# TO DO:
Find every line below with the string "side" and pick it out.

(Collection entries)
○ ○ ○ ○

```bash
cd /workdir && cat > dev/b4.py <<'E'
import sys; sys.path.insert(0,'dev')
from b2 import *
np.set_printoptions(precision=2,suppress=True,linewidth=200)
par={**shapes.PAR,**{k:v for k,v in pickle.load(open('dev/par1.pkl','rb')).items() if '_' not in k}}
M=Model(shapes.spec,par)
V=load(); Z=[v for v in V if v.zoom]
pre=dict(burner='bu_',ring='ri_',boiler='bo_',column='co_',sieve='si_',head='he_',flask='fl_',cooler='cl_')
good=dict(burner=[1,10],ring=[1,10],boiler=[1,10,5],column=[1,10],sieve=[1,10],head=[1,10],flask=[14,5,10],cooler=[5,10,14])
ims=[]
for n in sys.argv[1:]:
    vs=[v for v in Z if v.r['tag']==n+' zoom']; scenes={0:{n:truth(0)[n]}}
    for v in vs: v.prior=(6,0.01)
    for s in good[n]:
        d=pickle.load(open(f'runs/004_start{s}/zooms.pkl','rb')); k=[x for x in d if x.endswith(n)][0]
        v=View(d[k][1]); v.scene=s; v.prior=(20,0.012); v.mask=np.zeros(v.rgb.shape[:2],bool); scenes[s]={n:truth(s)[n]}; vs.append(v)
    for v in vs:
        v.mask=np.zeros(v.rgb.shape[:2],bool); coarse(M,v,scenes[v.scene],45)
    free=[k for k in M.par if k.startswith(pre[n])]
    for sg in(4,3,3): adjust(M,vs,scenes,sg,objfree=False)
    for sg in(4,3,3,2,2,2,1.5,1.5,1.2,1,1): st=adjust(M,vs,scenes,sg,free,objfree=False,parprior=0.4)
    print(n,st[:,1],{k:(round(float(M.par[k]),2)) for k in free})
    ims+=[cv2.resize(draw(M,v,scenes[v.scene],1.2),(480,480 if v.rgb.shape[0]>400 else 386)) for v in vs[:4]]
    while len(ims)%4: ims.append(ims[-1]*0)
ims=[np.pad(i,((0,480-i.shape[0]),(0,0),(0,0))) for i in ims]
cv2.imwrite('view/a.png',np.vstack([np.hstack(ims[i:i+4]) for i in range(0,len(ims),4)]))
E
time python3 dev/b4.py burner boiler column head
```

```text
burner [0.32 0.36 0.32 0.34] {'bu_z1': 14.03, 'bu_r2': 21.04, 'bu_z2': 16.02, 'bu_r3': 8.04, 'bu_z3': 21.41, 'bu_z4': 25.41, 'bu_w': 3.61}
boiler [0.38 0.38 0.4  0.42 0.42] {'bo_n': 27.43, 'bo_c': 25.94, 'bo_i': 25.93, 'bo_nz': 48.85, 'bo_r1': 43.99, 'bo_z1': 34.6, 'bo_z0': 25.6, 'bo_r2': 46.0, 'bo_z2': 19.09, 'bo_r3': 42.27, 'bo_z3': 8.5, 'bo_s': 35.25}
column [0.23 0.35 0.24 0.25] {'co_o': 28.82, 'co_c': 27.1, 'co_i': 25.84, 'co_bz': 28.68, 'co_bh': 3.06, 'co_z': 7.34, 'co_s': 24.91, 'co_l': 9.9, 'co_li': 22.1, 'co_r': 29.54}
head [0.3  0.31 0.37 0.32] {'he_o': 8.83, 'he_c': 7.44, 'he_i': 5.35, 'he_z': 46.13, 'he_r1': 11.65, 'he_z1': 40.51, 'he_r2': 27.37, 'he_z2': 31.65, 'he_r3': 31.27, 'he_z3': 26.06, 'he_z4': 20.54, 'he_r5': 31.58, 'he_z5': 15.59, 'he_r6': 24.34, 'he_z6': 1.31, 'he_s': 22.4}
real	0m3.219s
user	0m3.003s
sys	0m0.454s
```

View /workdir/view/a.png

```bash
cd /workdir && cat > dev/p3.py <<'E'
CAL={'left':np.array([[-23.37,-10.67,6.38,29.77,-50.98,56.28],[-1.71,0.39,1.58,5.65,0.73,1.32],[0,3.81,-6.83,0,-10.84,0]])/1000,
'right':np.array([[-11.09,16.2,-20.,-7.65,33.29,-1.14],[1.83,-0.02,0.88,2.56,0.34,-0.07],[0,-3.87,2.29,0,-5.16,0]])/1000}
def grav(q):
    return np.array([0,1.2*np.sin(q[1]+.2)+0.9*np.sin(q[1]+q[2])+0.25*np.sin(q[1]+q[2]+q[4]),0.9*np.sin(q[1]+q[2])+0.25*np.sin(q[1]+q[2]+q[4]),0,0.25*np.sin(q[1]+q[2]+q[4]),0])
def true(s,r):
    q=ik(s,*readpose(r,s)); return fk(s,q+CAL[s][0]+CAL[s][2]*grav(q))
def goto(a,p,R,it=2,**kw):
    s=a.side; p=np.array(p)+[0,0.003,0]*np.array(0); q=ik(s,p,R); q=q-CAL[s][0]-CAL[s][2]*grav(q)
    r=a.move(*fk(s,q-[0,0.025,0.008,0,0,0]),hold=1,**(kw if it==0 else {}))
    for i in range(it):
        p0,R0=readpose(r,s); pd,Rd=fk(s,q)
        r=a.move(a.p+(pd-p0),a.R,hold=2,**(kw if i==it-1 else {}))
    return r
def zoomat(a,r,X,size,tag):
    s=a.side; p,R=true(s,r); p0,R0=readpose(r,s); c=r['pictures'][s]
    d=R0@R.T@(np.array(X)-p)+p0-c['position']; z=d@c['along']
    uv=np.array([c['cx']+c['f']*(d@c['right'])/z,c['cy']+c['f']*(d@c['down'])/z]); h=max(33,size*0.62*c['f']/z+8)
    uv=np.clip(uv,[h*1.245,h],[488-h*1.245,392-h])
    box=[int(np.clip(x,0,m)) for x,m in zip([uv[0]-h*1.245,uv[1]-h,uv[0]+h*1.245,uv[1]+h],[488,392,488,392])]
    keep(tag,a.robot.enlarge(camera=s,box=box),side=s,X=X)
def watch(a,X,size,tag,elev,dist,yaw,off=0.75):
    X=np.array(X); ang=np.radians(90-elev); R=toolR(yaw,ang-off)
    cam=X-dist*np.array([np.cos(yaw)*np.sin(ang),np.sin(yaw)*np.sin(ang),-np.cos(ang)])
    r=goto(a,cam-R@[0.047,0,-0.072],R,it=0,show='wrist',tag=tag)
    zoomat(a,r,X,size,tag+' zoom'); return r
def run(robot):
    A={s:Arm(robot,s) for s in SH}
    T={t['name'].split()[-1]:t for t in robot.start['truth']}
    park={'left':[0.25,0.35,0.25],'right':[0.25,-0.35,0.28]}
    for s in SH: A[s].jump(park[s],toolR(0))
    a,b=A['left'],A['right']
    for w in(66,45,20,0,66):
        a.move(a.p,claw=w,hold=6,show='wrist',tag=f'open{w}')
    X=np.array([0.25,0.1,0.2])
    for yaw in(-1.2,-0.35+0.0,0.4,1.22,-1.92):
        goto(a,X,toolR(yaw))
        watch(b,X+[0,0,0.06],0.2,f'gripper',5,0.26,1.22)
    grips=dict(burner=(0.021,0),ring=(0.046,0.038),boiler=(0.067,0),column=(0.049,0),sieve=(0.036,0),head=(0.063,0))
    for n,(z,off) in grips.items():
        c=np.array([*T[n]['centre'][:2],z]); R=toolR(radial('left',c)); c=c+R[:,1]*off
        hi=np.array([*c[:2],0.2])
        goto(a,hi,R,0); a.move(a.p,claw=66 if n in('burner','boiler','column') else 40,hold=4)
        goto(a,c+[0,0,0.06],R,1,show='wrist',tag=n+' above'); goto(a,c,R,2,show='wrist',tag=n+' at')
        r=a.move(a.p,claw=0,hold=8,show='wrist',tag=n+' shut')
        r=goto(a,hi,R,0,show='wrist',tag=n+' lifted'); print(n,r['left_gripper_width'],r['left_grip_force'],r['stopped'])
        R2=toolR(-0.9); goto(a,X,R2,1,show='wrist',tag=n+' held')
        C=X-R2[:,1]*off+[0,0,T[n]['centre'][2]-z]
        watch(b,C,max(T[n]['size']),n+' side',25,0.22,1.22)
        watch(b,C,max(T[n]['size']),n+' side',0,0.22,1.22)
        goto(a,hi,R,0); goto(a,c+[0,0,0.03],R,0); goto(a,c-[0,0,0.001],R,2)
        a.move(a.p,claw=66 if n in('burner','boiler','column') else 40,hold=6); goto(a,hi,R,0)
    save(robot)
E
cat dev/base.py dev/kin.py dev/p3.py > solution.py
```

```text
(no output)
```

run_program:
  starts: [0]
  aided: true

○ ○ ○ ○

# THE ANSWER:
    s=a.side; p=np.array(p)+[0,0.003,0]*np.array(0); q=ik(s,p,R); q=q-CAL[s][0]-CAL[s][2]*grav(q)
    s=a.side; p,R=true(s,r); p0,R0=readpose(r,s); c=r['pictures'][s]
    keep(tag,a.robot.enlarge(camera=s,box=box),side=s,X=X)
        watch(b,C,max(T[n]['size']),n+' side',25,0.22,1.22)
        watch(b,C,max(T[n]['size']),n+' side',0,0.22,1.22)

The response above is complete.